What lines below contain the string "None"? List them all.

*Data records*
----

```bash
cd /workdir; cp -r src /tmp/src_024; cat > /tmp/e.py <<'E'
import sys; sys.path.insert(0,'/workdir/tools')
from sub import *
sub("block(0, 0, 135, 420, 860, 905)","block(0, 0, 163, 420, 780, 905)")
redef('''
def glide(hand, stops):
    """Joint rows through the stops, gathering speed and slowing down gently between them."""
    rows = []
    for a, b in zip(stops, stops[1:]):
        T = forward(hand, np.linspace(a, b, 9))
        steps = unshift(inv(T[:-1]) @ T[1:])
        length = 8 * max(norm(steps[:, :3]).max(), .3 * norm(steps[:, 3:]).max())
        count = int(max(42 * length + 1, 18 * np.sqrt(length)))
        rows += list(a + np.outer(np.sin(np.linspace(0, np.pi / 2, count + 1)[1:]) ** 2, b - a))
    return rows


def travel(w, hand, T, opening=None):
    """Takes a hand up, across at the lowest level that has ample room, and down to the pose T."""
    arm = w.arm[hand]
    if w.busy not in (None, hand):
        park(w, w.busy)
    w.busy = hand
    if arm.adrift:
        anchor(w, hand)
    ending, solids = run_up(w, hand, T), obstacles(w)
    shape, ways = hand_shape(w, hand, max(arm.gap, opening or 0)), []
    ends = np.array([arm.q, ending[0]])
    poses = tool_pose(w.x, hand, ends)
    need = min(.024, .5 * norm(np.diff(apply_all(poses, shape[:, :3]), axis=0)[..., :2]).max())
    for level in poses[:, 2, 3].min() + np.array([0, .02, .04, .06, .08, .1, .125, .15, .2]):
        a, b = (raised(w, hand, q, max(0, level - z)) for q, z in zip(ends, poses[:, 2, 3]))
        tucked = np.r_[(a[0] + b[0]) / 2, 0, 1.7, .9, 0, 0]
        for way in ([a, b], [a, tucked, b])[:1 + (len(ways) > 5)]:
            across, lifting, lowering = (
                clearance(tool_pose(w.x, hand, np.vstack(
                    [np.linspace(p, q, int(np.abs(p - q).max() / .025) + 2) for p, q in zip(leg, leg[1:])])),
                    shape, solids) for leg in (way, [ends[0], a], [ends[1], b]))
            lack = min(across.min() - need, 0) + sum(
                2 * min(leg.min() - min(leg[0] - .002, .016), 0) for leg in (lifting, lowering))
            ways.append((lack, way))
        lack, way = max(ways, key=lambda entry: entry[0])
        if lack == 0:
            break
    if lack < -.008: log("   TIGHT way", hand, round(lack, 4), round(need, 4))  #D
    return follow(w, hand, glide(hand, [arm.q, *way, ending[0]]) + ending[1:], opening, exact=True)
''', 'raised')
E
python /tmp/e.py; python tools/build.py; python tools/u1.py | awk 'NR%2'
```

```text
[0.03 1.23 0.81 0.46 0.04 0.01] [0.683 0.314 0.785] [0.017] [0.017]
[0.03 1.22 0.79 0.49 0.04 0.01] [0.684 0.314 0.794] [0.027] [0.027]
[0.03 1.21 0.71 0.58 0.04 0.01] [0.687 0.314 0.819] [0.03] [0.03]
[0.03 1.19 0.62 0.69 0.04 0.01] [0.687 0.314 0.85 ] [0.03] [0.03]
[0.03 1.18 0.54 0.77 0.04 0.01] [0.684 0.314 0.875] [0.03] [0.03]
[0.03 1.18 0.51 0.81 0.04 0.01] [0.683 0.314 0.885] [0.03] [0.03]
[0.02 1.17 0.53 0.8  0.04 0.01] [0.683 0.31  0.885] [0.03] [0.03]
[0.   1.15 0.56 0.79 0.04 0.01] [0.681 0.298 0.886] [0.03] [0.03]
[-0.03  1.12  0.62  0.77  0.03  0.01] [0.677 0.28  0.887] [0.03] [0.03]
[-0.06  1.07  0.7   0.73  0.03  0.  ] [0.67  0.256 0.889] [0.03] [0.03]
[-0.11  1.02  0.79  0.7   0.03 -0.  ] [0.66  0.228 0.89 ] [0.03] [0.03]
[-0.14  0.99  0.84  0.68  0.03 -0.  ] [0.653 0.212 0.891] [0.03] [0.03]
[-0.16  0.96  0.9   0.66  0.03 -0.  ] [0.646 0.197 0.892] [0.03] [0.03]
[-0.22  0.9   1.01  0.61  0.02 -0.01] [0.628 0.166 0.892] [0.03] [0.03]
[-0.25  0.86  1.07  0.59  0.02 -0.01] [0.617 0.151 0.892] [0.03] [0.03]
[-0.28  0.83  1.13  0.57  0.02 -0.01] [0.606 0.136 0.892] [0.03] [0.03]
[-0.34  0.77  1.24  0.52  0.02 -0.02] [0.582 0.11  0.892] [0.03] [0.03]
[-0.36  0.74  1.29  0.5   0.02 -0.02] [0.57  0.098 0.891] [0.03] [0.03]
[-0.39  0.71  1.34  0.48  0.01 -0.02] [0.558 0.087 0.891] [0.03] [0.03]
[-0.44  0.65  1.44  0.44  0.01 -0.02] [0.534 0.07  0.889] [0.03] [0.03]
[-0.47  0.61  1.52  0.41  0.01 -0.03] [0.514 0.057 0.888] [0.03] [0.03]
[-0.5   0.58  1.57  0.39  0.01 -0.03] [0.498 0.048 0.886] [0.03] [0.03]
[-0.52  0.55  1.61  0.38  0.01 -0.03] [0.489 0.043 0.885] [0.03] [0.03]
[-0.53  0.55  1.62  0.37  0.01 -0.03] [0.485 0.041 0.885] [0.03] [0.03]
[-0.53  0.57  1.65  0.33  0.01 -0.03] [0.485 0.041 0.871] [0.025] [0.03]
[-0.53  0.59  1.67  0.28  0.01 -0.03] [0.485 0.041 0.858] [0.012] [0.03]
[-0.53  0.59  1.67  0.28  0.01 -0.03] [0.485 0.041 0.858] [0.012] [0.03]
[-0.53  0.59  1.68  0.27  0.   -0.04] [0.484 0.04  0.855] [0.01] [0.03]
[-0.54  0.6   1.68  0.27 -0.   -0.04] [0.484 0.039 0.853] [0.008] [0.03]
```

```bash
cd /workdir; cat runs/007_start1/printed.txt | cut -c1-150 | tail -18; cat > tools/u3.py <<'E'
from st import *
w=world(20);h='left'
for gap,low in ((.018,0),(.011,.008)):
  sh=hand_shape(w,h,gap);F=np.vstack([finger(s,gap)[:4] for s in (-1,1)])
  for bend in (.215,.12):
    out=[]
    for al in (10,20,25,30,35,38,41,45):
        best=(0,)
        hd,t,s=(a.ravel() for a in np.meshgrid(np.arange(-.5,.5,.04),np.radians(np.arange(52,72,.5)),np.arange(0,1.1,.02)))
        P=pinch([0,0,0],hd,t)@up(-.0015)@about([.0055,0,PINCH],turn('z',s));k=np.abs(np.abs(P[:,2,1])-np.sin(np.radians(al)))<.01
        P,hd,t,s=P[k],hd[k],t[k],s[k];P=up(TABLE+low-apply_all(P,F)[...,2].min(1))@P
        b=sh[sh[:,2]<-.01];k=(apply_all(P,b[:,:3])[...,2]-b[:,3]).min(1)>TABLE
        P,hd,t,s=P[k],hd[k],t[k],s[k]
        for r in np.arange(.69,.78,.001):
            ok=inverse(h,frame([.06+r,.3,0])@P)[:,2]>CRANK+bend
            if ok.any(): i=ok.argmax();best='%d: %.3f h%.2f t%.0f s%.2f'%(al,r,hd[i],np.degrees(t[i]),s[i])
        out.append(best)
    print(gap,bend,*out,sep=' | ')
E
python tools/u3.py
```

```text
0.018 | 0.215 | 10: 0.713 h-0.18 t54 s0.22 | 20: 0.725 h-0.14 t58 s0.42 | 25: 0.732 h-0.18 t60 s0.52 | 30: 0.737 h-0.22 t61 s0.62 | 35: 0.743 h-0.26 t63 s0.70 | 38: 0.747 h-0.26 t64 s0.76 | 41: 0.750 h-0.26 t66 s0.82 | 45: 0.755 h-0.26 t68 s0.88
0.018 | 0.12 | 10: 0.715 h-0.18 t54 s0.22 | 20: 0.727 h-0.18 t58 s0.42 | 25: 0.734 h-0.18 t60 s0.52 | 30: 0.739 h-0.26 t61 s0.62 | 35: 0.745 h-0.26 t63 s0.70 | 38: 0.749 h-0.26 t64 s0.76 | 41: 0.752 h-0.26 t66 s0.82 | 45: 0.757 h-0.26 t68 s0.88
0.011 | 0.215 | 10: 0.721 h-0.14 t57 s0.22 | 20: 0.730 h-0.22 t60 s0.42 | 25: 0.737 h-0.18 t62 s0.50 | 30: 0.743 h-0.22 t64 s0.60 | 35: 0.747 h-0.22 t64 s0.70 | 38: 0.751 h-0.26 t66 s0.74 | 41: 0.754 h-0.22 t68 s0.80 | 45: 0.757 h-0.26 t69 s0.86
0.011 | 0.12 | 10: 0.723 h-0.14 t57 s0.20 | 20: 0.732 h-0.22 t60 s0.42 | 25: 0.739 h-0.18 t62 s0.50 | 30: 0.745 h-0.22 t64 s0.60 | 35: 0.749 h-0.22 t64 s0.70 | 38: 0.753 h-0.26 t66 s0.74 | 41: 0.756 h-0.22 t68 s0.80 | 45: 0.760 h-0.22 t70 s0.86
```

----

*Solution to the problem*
def travel(w, hand, T, opening=None):
    if w.busy not in (None, hand):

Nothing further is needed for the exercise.